I have a confession to make. I'm a box-brownie person. I like box brownies. I like their moist, chewy, preservative-laden chocolateness. We have boxes of brownie mix stored at home and even at the cabin, and often when we get up there, I will break one out first thing so that turning on the oven will help warm things up. When brownie mixes go on sale for 98 cents a box, I buy several.

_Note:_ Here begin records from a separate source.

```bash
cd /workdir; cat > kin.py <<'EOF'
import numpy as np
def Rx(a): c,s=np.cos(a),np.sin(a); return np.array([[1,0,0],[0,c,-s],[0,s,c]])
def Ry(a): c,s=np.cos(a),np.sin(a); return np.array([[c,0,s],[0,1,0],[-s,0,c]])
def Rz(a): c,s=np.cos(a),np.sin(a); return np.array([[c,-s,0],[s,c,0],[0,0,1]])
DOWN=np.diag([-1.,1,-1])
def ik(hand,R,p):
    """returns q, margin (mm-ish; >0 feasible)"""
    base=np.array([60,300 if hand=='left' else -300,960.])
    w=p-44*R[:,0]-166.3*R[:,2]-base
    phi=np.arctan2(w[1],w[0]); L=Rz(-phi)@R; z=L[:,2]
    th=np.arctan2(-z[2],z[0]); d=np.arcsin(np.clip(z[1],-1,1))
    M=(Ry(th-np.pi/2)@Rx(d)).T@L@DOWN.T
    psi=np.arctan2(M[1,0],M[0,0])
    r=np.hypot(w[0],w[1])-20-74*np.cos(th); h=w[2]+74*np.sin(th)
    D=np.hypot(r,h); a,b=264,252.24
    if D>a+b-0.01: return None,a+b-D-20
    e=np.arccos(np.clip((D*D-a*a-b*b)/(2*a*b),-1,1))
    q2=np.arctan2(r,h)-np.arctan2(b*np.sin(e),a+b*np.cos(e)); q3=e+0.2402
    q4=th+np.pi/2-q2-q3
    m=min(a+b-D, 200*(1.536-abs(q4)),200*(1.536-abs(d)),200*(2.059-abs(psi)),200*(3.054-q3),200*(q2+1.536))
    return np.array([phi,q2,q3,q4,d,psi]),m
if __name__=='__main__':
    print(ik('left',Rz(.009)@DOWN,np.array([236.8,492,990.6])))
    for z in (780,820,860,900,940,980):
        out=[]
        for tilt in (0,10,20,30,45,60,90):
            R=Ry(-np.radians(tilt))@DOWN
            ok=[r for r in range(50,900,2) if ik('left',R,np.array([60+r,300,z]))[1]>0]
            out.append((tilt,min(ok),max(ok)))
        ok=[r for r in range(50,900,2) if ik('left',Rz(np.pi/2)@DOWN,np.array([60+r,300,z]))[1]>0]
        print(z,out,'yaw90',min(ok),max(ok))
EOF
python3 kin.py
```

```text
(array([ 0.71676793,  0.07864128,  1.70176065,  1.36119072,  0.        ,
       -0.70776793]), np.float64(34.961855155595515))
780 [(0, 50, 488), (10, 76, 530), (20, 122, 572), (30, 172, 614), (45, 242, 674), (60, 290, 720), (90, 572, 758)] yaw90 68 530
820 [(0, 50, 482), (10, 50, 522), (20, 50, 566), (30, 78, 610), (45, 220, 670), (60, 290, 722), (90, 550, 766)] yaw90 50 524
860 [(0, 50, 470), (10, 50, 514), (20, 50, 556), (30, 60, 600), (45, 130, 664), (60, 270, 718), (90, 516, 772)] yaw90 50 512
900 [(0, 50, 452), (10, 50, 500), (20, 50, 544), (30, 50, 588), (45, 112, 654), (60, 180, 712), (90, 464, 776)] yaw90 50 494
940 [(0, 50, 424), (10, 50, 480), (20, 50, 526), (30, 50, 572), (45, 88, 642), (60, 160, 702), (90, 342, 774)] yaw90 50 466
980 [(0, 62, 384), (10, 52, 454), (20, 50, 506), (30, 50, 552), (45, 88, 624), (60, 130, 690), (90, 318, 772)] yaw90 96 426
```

That said, I have also been on a search for a from-scratch recipe that I can replace the boxed brownie with. (By the way, if any of you think you have the box brownie recipe clone, or something that blows box brownies out of the water, I would like that recipe, please.) This is the latest effort. It was good. It was intensely chocolate-y. You need a half gallon of milk near you when you eat it. The recipe comes from King Arthur Flour and my contribution to the Mommy's Kitchen Potluck.
Fudge Brownies
- 1 cup (2 sticks) butter
- 2 1/4 cups sugar
- 4 large eggs
- 1 1/4 cups cocoa powder (As I said, these were intensely chocolate-y. I might tweak this measurement a bit, decreasing it some and replacing what I don't use with more flour.)
- 1 teaspoon salt
- 1 teaspoon baking powder
- 1 Tablespoon vanilla
- 1 1/2 cups flour
- 2 cups semi-sweet chocolate chips
Preheat oven to 350 degrees and grease a 9x13 pan
In a small saucepan over low heat, melt butter completely. Stir in sugar and continue cooking for 1-2 minutes, stirring constantly. Do not allow mixture to boil.
Pour butter mixture into a large bowl or stand mixer, beat in cocoa powder, eggs salt, baking powder, and vanilla. Mix until well combined. Stir in the flour and chocolate chips until well combined.
Pour inot prepared pan and bake for about 30 minutes, until a tester comes out mostly clean. Cool on a wire rack.